WIT Transactions on Modelling and Simulation

Scott, S.N.; Templeton, Jeremy A.; Ruthruff, Joseph R.; Hough, Patricia D.; Peterson, Jerrod P.

This paper details a methodology for quantification of errors and uncertainties of a finite element heat transfer model applied to a Ruggedized Instrumentation Package (RIP). The proposed verification process includes solution verification, which examines the errors associated with the code's solution techniques. The model was subjected to mesh resolution and numerical parameters sensitivity studies to determine reasonable parameter values and to understand how they change the overall model response and performance criteria. To facilitate quantification of the uncertainty associated with the mesh, automatic meshing and mesh refining/coarsening algorithms were created and implemented on the complex geometry of the RIP. Similarly, highly automated software to vary model inputs was also developed for the purpose of assessing the solution's sensitivity to numerical parameters.

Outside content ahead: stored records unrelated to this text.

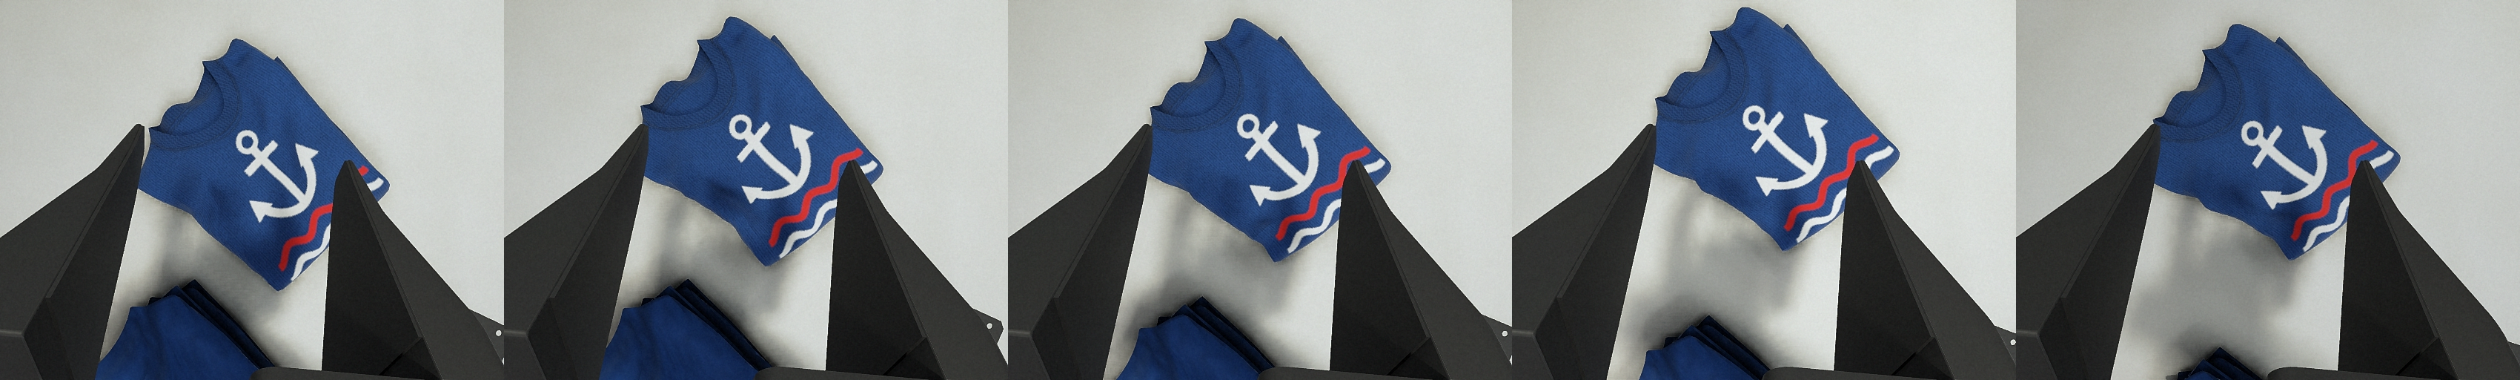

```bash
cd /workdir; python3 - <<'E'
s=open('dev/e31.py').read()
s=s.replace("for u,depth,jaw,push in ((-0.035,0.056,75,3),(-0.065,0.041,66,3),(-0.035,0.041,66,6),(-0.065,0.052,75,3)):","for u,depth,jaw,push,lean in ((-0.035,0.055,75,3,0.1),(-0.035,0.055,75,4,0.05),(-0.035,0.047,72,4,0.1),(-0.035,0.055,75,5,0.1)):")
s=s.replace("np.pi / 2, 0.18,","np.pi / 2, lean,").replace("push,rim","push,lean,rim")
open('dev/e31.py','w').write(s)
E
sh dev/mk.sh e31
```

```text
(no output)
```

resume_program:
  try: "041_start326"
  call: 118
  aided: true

The model was subjected to mesh resolution and numerical parameters sensitivity studies. This process not only tests the robustness of the numerical parameters, but also allows for the optimization of robustness and numerical error with computation time. Agglomeration of these studies provides a bound for the uncertainty due to numerical error for the model. An emphasis is placed on the automation of solution verification to allow a rigorous look at uncertainty to be performed even within a tight design and development schedule. © 2013 WIT Press.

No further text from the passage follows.